Sobre todo, una cosa le quedaba: la presencia del Señor. Si bien todos los que habrían debido asistirlo durante su juicio lo desampararon —y esto él lo sentía con mucho dolor—, pudo, sin embargo, decir: “El Señor estuvo a mi lado, y me dio fuerzas” (v. 16-17).

Era el mismo Señor que se le había aparecido en Corinto, en casa de Prisca y Aquila, y le había dicho: “No temas, sino habla, y no calles; porque yo estoy contigo” (Hechos 18:9-10).
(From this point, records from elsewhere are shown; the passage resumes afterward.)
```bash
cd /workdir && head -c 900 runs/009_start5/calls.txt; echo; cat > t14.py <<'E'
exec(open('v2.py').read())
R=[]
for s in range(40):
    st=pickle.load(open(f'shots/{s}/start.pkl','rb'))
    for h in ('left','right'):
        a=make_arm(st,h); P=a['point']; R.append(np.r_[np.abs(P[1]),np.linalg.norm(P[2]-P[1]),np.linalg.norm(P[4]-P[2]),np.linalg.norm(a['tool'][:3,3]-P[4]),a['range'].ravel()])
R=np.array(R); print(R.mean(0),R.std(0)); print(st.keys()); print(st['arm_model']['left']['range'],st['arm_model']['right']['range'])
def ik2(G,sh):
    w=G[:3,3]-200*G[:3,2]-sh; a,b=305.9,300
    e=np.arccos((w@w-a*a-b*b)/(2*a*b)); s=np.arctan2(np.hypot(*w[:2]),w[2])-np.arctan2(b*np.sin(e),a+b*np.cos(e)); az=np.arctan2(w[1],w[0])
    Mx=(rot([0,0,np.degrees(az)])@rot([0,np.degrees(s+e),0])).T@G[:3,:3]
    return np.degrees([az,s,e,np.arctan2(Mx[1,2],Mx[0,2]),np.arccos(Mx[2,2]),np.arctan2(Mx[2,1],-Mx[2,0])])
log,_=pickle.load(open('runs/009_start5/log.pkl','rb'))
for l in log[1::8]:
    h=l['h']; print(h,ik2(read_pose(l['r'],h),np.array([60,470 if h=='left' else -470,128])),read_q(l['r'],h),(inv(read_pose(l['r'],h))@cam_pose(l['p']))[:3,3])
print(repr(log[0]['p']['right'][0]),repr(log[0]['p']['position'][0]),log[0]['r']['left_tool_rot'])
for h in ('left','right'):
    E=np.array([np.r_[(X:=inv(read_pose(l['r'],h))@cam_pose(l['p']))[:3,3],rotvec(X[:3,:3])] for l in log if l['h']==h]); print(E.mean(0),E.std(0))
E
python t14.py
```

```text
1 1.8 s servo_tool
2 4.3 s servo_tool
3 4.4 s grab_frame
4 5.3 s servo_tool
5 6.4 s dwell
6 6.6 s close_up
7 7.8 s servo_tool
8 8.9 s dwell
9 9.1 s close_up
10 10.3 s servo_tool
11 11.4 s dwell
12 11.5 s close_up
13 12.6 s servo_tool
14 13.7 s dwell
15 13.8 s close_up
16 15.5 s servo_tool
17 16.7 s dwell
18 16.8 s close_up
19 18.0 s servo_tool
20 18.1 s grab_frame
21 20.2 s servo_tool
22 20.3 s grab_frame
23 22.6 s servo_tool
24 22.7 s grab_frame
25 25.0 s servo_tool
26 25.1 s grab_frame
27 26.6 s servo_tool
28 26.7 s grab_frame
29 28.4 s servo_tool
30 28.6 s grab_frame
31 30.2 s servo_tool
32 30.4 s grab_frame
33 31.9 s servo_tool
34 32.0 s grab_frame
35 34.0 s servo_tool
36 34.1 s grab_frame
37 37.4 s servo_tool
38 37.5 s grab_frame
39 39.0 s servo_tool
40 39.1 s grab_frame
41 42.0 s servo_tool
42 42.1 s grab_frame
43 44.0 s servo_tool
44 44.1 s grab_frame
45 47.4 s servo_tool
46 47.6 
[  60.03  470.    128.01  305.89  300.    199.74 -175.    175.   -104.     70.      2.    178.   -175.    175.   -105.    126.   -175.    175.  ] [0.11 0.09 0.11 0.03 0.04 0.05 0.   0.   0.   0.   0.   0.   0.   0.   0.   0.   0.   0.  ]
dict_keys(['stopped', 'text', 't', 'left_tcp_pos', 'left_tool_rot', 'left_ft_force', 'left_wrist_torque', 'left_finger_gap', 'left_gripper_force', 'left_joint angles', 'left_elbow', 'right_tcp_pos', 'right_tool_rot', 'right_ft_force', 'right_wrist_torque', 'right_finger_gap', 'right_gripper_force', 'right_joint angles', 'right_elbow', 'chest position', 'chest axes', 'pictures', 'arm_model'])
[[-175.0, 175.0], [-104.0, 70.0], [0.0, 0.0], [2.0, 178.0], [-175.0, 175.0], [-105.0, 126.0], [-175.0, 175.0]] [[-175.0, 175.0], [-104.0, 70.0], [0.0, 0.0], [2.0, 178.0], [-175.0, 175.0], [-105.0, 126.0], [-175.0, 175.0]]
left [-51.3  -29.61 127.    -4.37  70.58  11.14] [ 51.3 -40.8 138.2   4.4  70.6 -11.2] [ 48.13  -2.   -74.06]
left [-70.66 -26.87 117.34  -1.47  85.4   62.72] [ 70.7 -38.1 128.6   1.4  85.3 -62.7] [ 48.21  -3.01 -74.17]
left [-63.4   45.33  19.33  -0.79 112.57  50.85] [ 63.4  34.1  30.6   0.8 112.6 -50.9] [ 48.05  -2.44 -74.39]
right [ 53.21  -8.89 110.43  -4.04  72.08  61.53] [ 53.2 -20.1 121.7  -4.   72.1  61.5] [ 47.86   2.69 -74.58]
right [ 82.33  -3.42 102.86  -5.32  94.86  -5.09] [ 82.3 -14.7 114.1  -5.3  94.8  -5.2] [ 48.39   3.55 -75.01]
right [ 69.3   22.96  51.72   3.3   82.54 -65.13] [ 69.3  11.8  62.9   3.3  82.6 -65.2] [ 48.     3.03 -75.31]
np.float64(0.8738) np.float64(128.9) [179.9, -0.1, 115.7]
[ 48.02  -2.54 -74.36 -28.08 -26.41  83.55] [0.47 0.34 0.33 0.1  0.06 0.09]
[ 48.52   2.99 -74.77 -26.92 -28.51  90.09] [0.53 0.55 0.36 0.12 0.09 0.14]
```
En ese tiempo, Pablo entraba como artesano en esa ciudad presuntuosa, y tenía gran necesidad de ser alentado. Ahora también, la predicación había sido “cumplida” por el fiel siervo y “todos los gentiles” la oyeron. Ésta había sido en todo tiempo su principal preocupación, y sólo después habla de sus circunstancias personales: “Así fui librado de la boca del león” (2 Timoteo 4:17).

No es extraño que encarezca solemnemente a Timoteo: “Que prediques la palabra” —haz valer esta Palabra con insistencia— “a tiempo y fuera de tiempo” (v. 1-2). ¡Qué exhortación para nosotros igualmente!

En cuanto a lo que estaba delante de él, el apóstol podía decir con certeza: “El Señor me librará de toda obra mala, y me preservará para su reino celestial” (v. 18). Nuevamente eleva su mirada por encima de los peligros inminentes, hacia el día de la aparición de Cristo. No sabía con qué “obra mala” los hombres lo afligirían todavía, pero podía tener confianza en la liberación del Señor. Conocía a Dios como aquel “que resucita a los muertos” y, por consecuencia, como aquel que nada le puede impedir socorrer a sus hijos a través de todas las dificultades del camino (véase Corintios 1:9-10).

Aunque vivimos circunstancias muy distintas de las de Pablo, las decepciones e incertidumbres del futuro generan a veces en nosotros el ardiente deseo de ser reconfortados y sentir un cálido afecto en el corazón. Entonces, sigamos el ejemplo del gran apóstol y elevemos nuestros ojos por encima de las dificultades inminentes hacia “aquel día”: día en el cual cada “buen siervo y fiel” (Mateo 25:21, 23) recibirá la aprobación de su Señor. Y, mientras esperamos, ayudémonos mutualmente, pensando de corazón cada uno por los otros en amor y agradecimiento para gloria del Señor.